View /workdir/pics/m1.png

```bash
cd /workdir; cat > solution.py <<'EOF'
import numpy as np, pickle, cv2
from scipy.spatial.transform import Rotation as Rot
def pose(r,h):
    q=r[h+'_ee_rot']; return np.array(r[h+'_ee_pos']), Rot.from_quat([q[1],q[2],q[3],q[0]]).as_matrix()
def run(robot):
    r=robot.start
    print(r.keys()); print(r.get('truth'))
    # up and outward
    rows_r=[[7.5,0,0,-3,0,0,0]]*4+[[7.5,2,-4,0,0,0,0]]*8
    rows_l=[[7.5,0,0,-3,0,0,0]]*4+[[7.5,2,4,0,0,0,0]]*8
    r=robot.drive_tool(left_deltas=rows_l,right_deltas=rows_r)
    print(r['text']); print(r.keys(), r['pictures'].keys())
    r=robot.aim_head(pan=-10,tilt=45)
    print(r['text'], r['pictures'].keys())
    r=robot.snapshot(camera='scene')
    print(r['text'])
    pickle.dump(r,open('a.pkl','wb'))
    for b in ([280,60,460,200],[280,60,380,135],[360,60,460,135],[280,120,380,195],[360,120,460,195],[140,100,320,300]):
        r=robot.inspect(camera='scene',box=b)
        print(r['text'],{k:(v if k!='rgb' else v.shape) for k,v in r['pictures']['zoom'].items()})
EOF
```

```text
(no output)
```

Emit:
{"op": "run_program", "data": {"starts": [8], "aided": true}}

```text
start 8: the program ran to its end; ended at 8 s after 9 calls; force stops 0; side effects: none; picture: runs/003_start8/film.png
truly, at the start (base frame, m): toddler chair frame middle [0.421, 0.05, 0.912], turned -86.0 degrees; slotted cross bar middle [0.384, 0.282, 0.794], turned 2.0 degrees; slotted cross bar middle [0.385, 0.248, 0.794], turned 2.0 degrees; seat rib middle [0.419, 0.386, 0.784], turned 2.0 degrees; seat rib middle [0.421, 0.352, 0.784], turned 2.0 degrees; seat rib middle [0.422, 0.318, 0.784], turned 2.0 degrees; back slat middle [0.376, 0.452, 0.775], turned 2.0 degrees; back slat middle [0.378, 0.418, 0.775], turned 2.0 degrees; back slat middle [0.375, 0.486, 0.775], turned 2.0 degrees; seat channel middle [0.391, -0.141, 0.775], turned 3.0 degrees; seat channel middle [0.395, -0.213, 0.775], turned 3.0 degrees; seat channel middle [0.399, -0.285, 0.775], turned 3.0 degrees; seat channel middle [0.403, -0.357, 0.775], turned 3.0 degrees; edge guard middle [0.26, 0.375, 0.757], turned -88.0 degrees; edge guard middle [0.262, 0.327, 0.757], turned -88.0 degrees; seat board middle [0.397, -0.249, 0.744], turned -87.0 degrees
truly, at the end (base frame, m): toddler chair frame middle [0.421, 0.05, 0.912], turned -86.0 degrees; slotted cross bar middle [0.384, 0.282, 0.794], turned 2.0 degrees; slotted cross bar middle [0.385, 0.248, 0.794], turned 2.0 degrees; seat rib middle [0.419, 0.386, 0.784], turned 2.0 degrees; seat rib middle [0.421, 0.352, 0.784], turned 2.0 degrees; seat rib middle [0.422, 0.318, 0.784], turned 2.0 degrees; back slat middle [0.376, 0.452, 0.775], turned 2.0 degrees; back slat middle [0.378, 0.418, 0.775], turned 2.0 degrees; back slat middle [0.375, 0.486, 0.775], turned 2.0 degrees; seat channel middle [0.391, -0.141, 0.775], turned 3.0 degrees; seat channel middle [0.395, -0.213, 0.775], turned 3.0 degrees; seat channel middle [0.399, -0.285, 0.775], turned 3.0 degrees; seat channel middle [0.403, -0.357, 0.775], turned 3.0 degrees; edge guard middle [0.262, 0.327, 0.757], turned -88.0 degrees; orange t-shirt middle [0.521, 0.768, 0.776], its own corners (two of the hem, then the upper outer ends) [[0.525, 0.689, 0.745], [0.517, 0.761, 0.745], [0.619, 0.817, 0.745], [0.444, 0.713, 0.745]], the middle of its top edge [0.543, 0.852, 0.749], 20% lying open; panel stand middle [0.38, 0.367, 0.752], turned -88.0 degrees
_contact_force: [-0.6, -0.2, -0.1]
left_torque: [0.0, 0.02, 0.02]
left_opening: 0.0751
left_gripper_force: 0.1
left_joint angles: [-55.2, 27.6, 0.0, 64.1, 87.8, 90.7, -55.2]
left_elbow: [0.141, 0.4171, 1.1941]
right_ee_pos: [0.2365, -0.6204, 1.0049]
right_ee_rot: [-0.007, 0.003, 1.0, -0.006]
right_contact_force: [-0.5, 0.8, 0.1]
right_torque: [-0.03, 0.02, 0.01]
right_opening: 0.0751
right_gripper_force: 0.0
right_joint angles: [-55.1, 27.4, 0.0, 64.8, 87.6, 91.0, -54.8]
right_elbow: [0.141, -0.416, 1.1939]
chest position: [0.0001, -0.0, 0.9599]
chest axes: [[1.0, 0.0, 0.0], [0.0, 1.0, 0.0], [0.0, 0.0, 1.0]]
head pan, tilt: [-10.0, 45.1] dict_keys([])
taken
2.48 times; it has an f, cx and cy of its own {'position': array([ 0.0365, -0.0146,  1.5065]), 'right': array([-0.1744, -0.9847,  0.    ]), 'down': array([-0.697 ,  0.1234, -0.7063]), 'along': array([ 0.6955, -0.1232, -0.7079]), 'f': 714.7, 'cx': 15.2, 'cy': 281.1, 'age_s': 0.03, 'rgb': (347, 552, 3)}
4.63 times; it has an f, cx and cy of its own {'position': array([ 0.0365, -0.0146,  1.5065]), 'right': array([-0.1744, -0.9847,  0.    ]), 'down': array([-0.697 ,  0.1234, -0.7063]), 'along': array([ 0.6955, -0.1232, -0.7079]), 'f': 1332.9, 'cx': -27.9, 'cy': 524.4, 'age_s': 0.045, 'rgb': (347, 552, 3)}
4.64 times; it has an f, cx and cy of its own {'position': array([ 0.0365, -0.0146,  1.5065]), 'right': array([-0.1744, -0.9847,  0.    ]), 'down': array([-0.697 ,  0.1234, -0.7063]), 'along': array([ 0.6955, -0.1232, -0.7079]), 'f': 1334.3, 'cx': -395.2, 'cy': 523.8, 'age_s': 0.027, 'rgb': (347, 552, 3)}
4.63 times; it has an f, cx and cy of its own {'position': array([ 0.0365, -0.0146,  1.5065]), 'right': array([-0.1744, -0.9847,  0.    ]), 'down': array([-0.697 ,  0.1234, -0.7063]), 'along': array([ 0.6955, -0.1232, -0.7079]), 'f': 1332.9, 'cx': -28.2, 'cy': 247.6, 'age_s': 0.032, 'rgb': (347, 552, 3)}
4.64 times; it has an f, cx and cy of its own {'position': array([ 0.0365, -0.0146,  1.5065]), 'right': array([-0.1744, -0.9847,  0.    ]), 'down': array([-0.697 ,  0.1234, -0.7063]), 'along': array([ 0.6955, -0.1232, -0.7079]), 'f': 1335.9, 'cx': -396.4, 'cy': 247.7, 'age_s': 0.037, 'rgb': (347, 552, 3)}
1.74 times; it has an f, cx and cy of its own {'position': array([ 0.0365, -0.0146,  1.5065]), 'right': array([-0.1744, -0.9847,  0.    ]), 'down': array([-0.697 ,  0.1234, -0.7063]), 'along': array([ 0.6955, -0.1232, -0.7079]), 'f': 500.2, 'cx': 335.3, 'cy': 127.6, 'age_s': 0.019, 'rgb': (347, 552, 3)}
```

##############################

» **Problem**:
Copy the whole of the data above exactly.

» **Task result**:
View /workdir/pics/m1.png

```bash
cd /workdir; cat > solution.py <<'EOF'
import numpy as np, pickle, cv2
from scipy.spatial.transform import Rotation as Rot
def pose(r,h):
    q=r[h+'_ee_rot']; return np.array(r[h+'_ee_pos']), Rot.from_quat([q[1],q[2],q[3],q[0]]).as_matrix()
def run(robot):
    r=robot.start
    print(r.keys()); print(r.get('truth'))
    # up and outward
    rows_r=[[7.5,0,0,-3,0,0,0]]*4+[[7.5,2,-4,0,0,0,0]]*8
    rows_l=[[7.5,0,0,-3,0,0,0]]*4+[[7.5,2,4,0,0,0,0]]*8
    r=robot.drive_tool(left_deltas=rows_l,right_deltas=rows_r)
    print(r['text']); print(r.keys(), r['pictures'].keys())
    r=robot.aim_head(pan=-10,tilt=45)
    print(r['text'], r['pictures'].keys())
    r=robot.snapshot(camera='scene')
    print(r['text'])
    pickle.dump(r,open('a.pkl','wb'))
    for b in ([280,60,460,200],[280,60,380,135],[360,60,460,135],[280,120,380,195],[360,120,460,195],[140,100,320,300]):
        r=robot.inspect(camera='scene',box=b)
        print(r['text'],{k:(v if k!='rgb' else v.shape) for k,v in r['pictures']['zoom'].items()})
EOF
```

```text
(no output)
```

Emit:
{"op": "run_program", "data": {"starts": [8], "aided": true}}

```text
start 8: the program ran to its end; ended at 8 s after 9 calls; force stops 0; side effects: none; picture: runs/003_start8/film.png
truly, at the start (base frame, m): toddler chair frame middle [0.421, 0.05, 0.912], turned -86.0 degrees; slotted cross bar middle [0.384, 0.282, 0.794], turned 2.0 degrees; slotted cross bar middle [0.385, 0.248, 0.794], turned 2.0 degrees; seat rib middle [0.419, 0.386, 0.784], turned 2.0 degrees; seat rib middle [0.421, 0.352, 0.784], turned 2.0 degrees; seat rib middle [0.422, 0.318, 0.784], turned 2.0 degrees; back slat middle [0.376, 0.452, 0.775], turned 2.0 degrees; back slat middle [0.378, 0.418, 0.775], turned 2.0 degrees; back slat middle [0.375, 0.486, 0.775], turned 2.0 degrees; seat channel middle [0.391, -0.141, 0.775], turned 3.0 degrees; seat channel middle [0.395, -0.213, 0.775], turned 3.0 degrees; seat channel middle [0.399, -0.285, 0.775], turned 3.0 degrees; seat channel middle [0.403, -0.357, 0.775], turned 3.0 degrees; edge guard middle [0.26, 0.375, 0.757], turned -88.0 degrees; edge guard middle [0.262, 0.327, 0.757], turned -88.0 degrees; seat board middle [0.397, -0.249, 0.744], turned -87.0 degrees
truly, at the end (base frame, m): toddler chair frame middle [0.421, 0.05, 0.912], turned -86.0 degrees; slotted cross bar middle [0.384, 0.282, 0.794], turned 2.0 degrees; slotted cross bar middle [0.385, 0.248, 0.794], turned 2.0 degrees; seat rib middle [0.419, 0.386, 0.784], turned 2.0 degrees; seat rib middle [0.421, 0.352, 0.784], turned 2.0 degrees; seat rib middle [0.422, 0.318, 0.784], turned 2.0 degrees; back slat middle [0.376, 0.452, 0.775], turned 2.0 degrees; back slat middle [0.378, 0.418, 0.775], turned 2.0 degrees; back slat middle [0.375, 0.486, 0.775], turned 2.0 degrees; seat channel middle [0.391, -0.141, 0.775], turned 3.0 degrees; seat channel middle [0.395, -0.213, 0.775], turned 3.0 degrees; seat channel middle [0.399, -0.285, 0.775], turned 3.0 degrees; seat channel middle [0.403, -0.357, 0.775], turned 3.0 degrees; edge guard middle [0.262, 0.327, 0.757], turned -88.0 degrees; orange t-shirt middle [0.521, 0.768, 0.776], its own corners (two of the hem, then the upper outer ends) [[0.525, 0.689, 0.745], [0.517, 0.761, 0.745], [0.619, 0.817, 0.745], [0.444, 0.713, 0.745]], the middle of its top edge [0.543, 0.852, 0.749], 20% lying open; panel stand middle [0.38, 0.367, 0.752], turned -88.0 degrees
_contact_force: [-0.6, -0.2, -0.1]
left_torque: [0.0, 0.02, 0.02]
left_opening: 0.0751
left_gripper_force: 0.1
left_joint angles: [-55.2, 27.6, 0.0, 64.1, 87.8, 90.7, -55.2]
left_elbow: [0.141, 0.4171, 1.1941]
right_ee_pos: [0.2365, -0.6204, 1.0049]
right_ee_rot: [-0.007, 0.003, 1.0, -0.006]
right_contact_force: [-0.5, 0.8, 0.1]
right_torque: [-0.03, 0.02, 0.01]
right_opening: 0.0751
right_gripper_force: 0.0
right_joint angles: [-55.1, 27.4, 0.0, 64.8, 87.6, 91.0, -54.8]
right_elbow: [0.141, -0.416, 1.1939]
chest position: [0.0001, -0.0, 0.9599]
chest axes: [[1.0, 0.0, 0.0], [0.0, 1.0, 0.0], [0.0, 0.0, 1.0]]
head pan, tilt: [-10.0, 45.1] dict_keys([])
taken
2.48 times; it has an f, cx and cy of its own {'position': array([ 0.0365, -0.0146,  1.5065]), 'right': array([-0.1744, -0.9847,  0.    ]), 'down': array([-0.697 ,  0.1234, -0.7063]), 'along': array([ 0.6955, -0.1232, -0.7079]), 'f': 714.7, 'cx': 15.2, 'cy': 281.1, 'age_s': 0.03, 'rgb': (347, 552, 3)}
4.63 times; it has an f, cx and cy of its own {'position': array([ 0.0365, -0.0146,  1.5065]), 'right': array([-0.1744, -0.9847,  0.    ]), 'down': array([-0.697 ,  0.1234, -0.7063]), 'along': array([ 0.6955, -0.1232, -0.7079]), 'f': 1332.9, 'cx': -27.9, 'cy': 524.4, 'age_s': 0.045, 'rgb': (347, 552, 3)}
4.64 times; it has an f, cx and cy of its own {'position': array([ 0.0365, -0.0146,  1.5065]), 'right': array([-0.1744, -0.9847,  0.    ]), 'down': array([-0.697 ,  0.1234, -0.7063]), 'along': array([ 0.6955, -0.1232, -0.7079]), 'f': 1334.3, 'cx': -395.2, 'cy': 523.8, 'age_s': 0.027, 'rgb': (347, 552, 3)}
4.63 times; it has an f, cx and cy of its own {'position': array([ 0.0365, -0.0146,  1.5065]), 'right': array([-0.1744, -0.9847,  0.    ]), 'down': array([-0.697 ,  0.1234, -0.7063]), 'along': array([ 0.6955, -0.1232, -0.7079]), 'f': 1332.9, 'cx': -28.2, 'cy': 247.6, 'age_s': 0.032, 'rgb': (347, 552, 3)}
4.64 times; it has an f, cx and cy of its own {'position': array([ 0.0365, -0.0146,  1.5065]), 'right': array([-0.1744, -0.9847,  0.    ]), 'down': array([-0.697 ,  0.1234, -0.7063]), 'along': array([ 0.6955, -0.1232, -0.7079]), 'f': 1335.9, 'cx': -396.4, 'cy': 247.7, 'age_s': 0.037, 'rgb': (347, 552, 3)}
1.74 times; it has an f, cx and cy of its own {'position': array([ 0.0365, -0.0146,  1.5065]), 'right': array([-0.1744, -0.9847,  0.    ]), 'down': array([-0.697 ,  0.1234, -0.7063]), 'along': array([ 0.6955, -0.1232, -0.7079]), 'f': 500.2, 'cx': 335.3, 'cy': 127.6, 'age_s': 0.019, 'rgb': (347, 552, 3)}
```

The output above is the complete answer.